Русское правительство взяло на себя задачу искоренить крамолу в Минске и послало туда для этой цели жандармского полковника Васильева, одного из самых способных своих слуг. Он был учеником знаменитого полковника жандармерии Зубатова[143]. Они оба пытались убедить всех арестованных ими, что тем следует вести только экономическую борьбу, не смешивая её с политикой. Русское правительство поможет в этом рабочим и легализует таких рабочих, и они увидят, что рабочая ситуация может быть намного лучше, чем до сих пор.
Некоторые рабочие приняли это предложение и начали создавать независимые трудовые организации для экономической борьбы, с целью улучшения материального положения рабочих. Политические партии боролись с «независимыми» как могли. Тем не менее в моё время в Минске значительно выросло число «независимых» рабочих. В то же время значительно возросло и число организованных бундовцев и сионистов. Они тогда были активны в Минске…

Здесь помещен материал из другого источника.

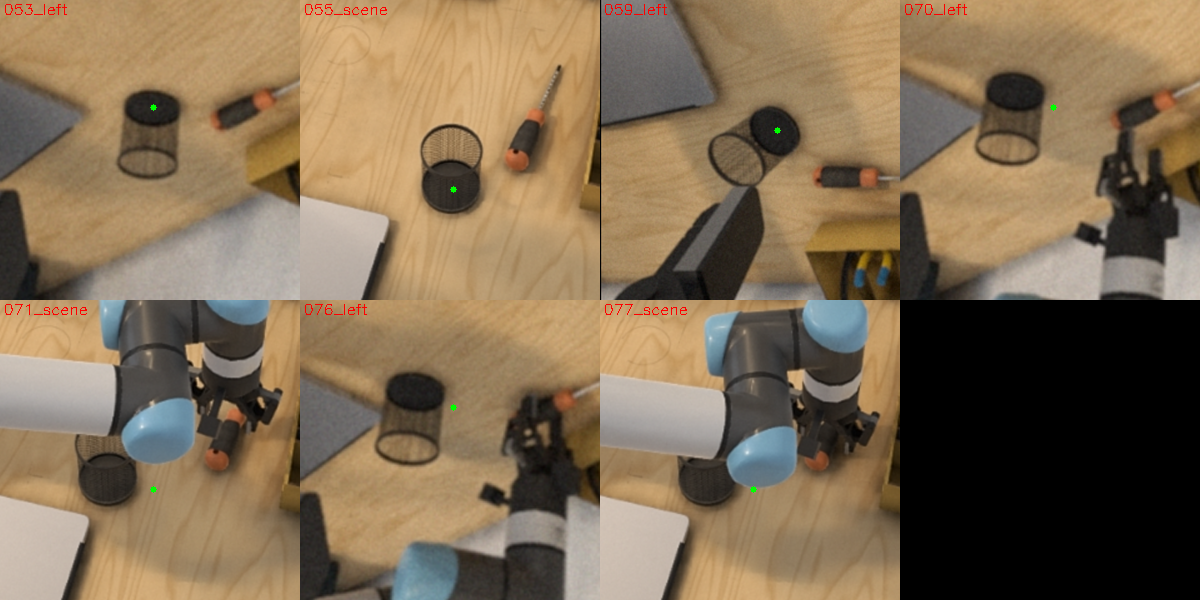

Я был свидетелем первой демонстрации бундовцев в Минске. Многих тогда избили, покалечили, арестовали. Мы помним протесты после демонстрации. Я встретился с Альтером Винером (одним из тогдашних лидеров минского Бунда. Он умер несколько лет назад в Нью-Йорке, будучи официальным членом Коммунистической партии). В доме, куда мы зашли было шесть-семь протестующих. Они с величайшим гневом рассказали о жестокости минской милиции. Кто-то прибежал оттуда без куртки. Его хотели арестовать, но полицейский схватил его за куртку, он вырвался на свободу и убежал, оставив куртку в руках полицейского.
Григорий Гершуни[144] тогда жил в Минске и вёл невинные уроки для еврейских рабочих на русском языке. Он говорил о законах физики и химии. Я часто бывал на его лекциях. В первый раз я приходил в солдатской одежде. Потом, когда я заметил, как все поражаются единственному солдату в зале, я стал приходить в штатском.
Кто мог подумать тогда, что нежный благородный юноша Григорий Гершуни через несколько лет станет грозой официальной царской России?
Я выполнял свою работу в ротной канцелярии, даже провёл некоторые реформы. Я соблюдал очень старательно порядок отправки солдат на работы: рубка дров, расчистка снега, уборка казарм, туалетов и т. д. Я очень заботился о том, чтобы чёрная работа не легла слишком тяжёлым бременем на одних, в то время как другие спокойно прогуливались по казармам. С разрешения вышестоящего начальства я основал в роте школу: я, еврей, учил русских их собственному языку, русскому. Это очень трудная работа, но я научил некоторых из них, более способных, читать и писать. Вечером, после третьего приёма пищи, перед сном, я учил их петь русские народные песни.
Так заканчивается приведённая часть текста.